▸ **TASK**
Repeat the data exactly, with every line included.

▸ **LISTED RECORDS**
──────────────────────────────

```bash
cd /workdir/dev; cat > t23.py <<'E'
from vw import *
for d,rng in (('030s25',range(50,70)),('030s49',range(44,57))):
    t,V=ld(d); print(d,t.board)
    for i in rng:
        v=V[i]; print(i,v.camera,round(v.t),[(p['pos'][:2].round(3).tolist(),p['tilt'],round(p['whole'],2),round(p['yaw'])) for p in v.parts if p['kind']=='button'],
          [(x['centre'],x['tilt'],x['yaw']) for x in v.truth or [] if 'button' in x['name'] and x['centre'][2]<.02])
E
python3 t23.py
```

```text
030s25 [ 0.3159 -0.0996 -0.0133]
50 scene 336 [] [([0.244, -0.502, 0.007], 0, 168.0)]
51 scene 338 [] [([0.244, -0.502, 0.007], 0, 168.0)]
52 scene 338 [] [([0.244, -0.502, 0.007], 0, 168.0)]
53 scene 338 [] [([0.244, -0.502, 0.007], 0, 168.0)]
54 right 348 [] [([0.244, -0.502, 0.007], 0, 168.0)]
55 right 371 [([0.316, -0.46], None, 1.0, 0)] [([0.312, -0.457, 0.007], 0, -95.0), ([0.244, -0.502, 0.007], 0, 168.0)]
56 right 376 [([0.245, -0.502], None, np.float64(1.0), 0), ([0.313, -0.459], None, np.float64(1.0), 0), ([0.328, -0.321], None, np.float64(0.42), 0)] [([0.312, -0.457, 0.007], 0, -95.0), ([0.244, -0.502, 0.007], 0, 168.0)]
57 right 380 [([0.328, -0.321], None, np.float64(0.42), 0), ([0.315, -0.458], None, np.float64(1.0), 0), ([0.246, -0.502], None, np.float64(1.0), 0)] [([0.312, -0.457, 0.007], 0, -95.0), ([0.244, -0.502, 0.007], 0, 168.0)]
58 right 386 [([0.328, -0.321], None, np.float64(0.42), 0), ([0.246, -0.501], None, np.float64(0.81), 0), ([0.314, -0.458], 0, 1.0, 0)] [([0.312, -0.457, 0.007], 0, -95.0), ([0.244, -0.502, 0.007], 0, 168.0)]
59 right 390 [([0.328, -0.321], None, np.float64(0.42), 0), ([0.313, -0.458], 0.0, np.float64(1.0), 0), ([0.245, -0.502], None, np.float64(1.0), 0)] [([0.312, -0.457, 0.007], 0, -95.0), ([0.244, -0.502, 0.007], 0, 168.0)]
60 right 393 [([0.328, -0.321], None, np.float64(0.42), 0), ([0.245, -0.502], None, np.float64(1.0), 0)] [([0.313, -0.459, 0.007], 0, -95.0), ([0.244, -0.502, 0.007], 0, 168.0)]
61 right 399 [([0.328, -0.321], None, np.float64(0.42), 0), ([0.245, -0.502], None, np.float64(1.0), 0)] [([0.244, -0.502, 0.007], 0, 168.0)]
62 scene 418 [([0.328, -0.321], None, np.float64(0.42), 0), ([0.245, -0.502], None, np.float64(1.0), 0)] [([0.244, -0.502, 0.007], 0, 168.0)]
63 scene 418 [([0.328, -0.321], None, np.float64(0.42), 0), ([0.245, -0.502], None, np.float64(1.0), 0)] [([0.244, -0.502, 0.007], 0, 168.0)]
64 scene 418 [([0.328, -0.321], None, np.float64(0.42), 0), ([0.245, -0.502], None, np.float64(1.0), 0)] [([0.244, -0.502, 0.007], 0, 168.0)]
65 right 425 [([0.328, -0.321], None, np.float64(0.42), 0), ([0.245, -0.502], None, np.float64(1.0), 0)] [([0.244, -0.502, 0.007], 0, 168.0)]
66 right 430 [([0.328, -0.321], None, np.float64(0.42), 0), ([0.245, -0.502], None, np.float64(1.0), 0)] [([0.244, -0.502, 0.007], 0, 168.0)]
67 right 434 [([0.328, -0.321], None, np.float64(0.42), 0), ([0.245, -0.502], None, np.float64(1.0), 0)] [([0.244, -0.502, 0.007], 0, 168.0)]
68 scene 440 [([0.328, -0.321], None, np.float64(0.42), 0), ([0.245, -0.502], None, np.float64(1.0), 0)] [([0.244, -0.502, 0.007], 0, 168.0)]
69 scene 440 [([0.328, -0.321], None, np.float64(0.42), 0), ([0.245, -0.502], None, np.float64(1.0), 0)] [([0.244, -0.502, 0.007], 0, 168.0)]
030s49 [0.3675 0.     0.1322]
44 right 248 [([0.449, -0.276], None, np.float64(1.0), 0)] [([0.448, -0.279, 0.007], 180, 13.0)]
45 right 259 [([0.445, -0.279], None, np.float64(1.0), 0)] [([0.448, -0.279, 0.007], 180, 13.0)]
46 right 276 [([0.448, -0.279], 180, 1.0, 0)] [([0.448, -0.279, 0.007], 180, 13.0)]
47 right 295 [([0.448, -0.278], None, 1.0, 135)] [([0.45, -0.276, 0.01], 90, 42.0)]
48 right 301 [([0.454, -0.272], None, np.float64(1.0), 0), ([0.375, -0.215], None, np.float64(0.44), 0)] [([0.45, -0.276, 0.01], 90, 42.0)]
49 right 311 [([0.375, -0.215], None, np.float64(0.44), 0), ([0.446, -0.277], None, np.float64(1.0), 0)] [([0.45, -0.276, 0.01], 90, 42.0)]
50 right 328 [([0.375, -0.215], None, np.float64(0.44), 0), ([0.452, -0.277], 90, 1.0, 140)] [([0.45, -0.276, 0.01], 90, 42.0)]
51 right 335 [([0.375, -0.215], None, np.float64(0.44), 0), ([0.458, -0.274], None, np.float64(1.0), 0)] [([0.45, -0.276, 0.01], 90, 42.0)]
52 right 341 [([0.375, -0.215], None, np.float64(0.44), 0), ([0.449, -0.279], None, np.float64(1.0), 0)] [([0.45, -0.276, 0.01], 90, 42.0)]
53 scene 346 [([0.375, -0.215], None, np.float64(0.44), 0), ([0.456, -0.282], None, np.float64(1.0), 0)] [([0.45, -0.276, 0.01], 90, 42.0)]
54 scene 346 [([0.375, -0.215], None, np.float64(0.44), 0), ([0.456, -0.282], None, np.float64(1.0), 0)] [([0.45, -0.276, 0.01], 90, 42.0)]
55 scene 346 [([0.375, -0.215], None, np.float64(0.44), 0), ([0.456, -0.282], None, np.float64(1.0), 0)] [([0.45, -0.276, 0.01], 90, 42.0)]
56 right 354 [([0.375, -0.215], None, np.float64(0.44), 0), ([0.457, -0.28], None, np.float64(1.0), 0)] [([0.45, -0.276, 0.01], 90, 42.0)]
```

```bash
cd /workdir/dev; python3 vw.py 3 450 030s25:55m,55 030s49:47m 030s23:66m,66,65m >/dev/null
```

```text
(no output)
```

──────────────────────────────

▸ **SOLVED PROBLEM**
```bash
cd /workdir/dev; cat > t23.py <<'E'
from vw import *
for d,rng in (('030s25',range(50,70)),('030s49',range(44,57))):
    t,V=ld(d); print(d,t.board)
    for i in rng:
        v=V[i]; print(i,v.camera,round(v.t),[(p['pos'][:2].round(3).tolist(),p['tilt'],round(p['whole'],2),round(p['yaw'])) for p in v.parts if p['kind']=='button'],
          [(x['centre'],x['tilt'],x['yaw']) for x in v.truth or [] if 'button' in x['name'] and x['centre'][2]<.02])
E
python3 t23.py
```

```text
030s25 [ 0.3159 -0.0996 -0.0133]
50 scene 336 [] [([0.244, -0.502, 0.007], 0, 168.0)]
51 scene 338 [] [([0.244, -0.502, 0.007], 0, 168.0)]
52 scene 338 [] [([0.244, -0.502, 0.007], 0, 168.0)]
53 scene 338 [] [([0.244, -0.502, 0.007], 0, 168.0)]
54 right 348 [] [([0.244, -0.502, 0.007], 0, 168.0)]
55 right 371 [([0.316, -0.46], None, 1.0, 0)] [([0.312, -0.457, 0.007], 0, -95.0), ([0.244, -0.502, 0.007], 0, 168.0)]
56 right 376 [([0.245, -0.502], None, np.float64(1.0), 0), ([0.313, -0.459], None, np.float64(1.0), 0), ([0.328, -0.321], None, np.float64(0.42), 0)] [([0.312, -0.457, 0.007], 0, -95.0), ([0.244, -0.502, 0.007], 0, 168.0)]
57 right 380 [([0.328, -0.321], None, np.float64(0.42), 0), ([0.315, -0.458], None, np.float64(1.0), 0), ([0.246, -0.502], None, np.float64(1.0), 0)] [([0.312, -0.457, 0.007], 0, -95.0), ([0.244, -0.502, 0.007], 0, 168.0)]
58 right 386 [([0.328, -0.321], None, np.float64(0.42), 0), ([0.246, -0.501], None, np.float64(0.81), 0), ([0.314, -0.458], 0, 1.0, 0)] [([0.312, -0.457, 0.007], 0, -95.0), ([0.244, -0.502, 0.007], 0, 168.0)]
59 right 390 [([0.328, -0.321], None, np.float64(0.42), 0), ([0.313, -0.458], 0.0, np.float64(1.0), 0), ([0.245, -0.502], None, np.float64(1.0), 0)] [([0.312, -0.457, 0.007], 0, -95.0), ([0.244, -0.502, 0.007], 0, 168.0)]
60 right 393 [([0.328, -0.321], None, np.float64(0.42), 0), ([0.245, -0.502], None, np.float64(1.0), 0)] [([0.313, -0.459, 0.007], 0, -95.0), ([0.244, -0.502, 0.007], 0, 168.0)]
61 right 399 [([0.328, -0.321], None, np.float64(0.42), 0), ([0.245, -0.502], None, np.float64(1.0), 0)] [([0.244, -0.502, 0.007], 0, 168.0)]
62 scene 418 [([0.328, -0.321], None, np.float64(0.42), 0), ([0.245, -0.502], None, np.float64(1.0), 0)] [([0.244, -0.502, 0.007], 0, 168.0)]
63 scene 418 [([0.328, -0.321], None, np.float64(0.42), 0), ([0.245, -0.502], None, np.float64(1.0), 0)] [([0.244, -0.502, 0.007], 0, 168.0)]
64 scene 418 [([0.328, -0.321], None, np.float64(0.42), 0), ([0.245, -0.502], None, np.float64(1.0), 0)] [([0.244, -0.502, 0.007], 0, 168.0)]
65 right 425 [([0.328, -0.321], None, np.float64(0.42), 0), ([0.245, -0.502], None, np.float64(1.0), 0)] [([0.244, -0.502, 0.007], 0, 168.0)]
66 right 430 [([0.328, -0.321], None, np.float64(0.42), 0), ([0.245, -0.502], None, np.float64(1.0), 0)] [([0.244, -0.502, 0.007], 0, 168.0)]
67 right 434 [([0.328, -0.321], None, np.float64(0.42), 0), ([0.245, -0.502], None, np.float64(1.0), 0)] [([0.244, -0.502, 0.007], 0, 168.0)]
68 scene 440 [([0.328, -0.321], None, np.float64(0.42), 0), ([0.245, -0.502], None, np.float64(1.0), 0)] [([0.244, -0.502, 0.007], 0, 168.0)]
69 scene 440 [([0.328, -0.321], None, np.float64(0.42), 0), ([0.245, -0.502], None, np.float64(1.0), 0)] [([0.244, -0.502, 0.007], 0, 168.0)]
030s49 [0.3675 0.     0.1322]
44 right 248 [([0.449, -0.276], None, np.float64(1.0), 0)] [([0.448, -0.279, 0.007], 180, 13.0)]
45 right 259 [([0.445, -0.279], None, np.float64(1.0), 0)] [([0.448, -0.279, 0.007], 180, 13.0)]
46 right 276 [([0.448, -0.279], 180, 1.0, 0)] [([0.448, -0.279, 0.007], 180, 13.0)]
47 right 295 [([0.448, -0.278], None, 1.0, 135)] [([0.45, -0.276, 0.01], 90, 42.0)]
48 right 301 [([0.454, -0.272], None, np.float64(1.0), 0), ([0.375, -0.215], None, np.float64(0.44), 0)] [([0.45, -0.276, 0.01], 90, 42.0)]
49 right 311 [([0.375, -0.215], None, np.float64(0.44), 0), ([0.446, -0.277], None, np.float64(1.0), 0)] [([0.45, -0.276, 0.01], 90, 42.0)]
50 right 328 [([0.375, -0.215], None, np.float64(0.44), 0), ([0.452, -0.277], 90, 1.0, 140)] [([0.45, -0.276, 0.01], 90, 42.0)]
51 right 335 [([0.375, -0.215], None, np.float64(0.44), 0), ([0.458, -0.274], None, np.float64(1.0), 0)] [([0.45, -0.276, 0.01], 90, 42.0)]
52 right 341 [([0.375, -0.215], None, np.float64(0.44), 0), ([0.449, -0.279], None, np.float64(1.0), 0)] [([0.45, -0.276, 0.01], 90, 42.0)]
53 scene 346 [([0.375, -0.215], None, np.float64(0.44), 0), ([0.456, -0.282], None, np.float64(1.0), 0)] [([0.45, -0.276, 0.01], 90, 42.0)]
54 scene 346 [([0.375, -0.215], None, np.float64(0.44), 0), ([0.456, -0.282], None, np.float64(1.0), 0)] [([0.45, -0.276, 0.01], 90, 42.0)]
55 scene 346 [([0.375, -0.215], None, np.float64(0.44), 0), ([0.456, -0.282], None, np.float64(1.0), 0)] [([0.45, -0.276, 0.01], 90, 42.0)]
56 right 354 [([0.375, -0.215], None, np.float64(0.44), 0), ([0.457, -0.28], None, np.float64(1.0), 0)] [([0.45, -0.276, 0.01], 90, 42.0)]
```

```bash
cd /workdir/dev; python3 vw.py 3 450 030s25:55m,55 030s49:47m 030s23:66m,66,65m >/dev/null
```

```text
(no output)
```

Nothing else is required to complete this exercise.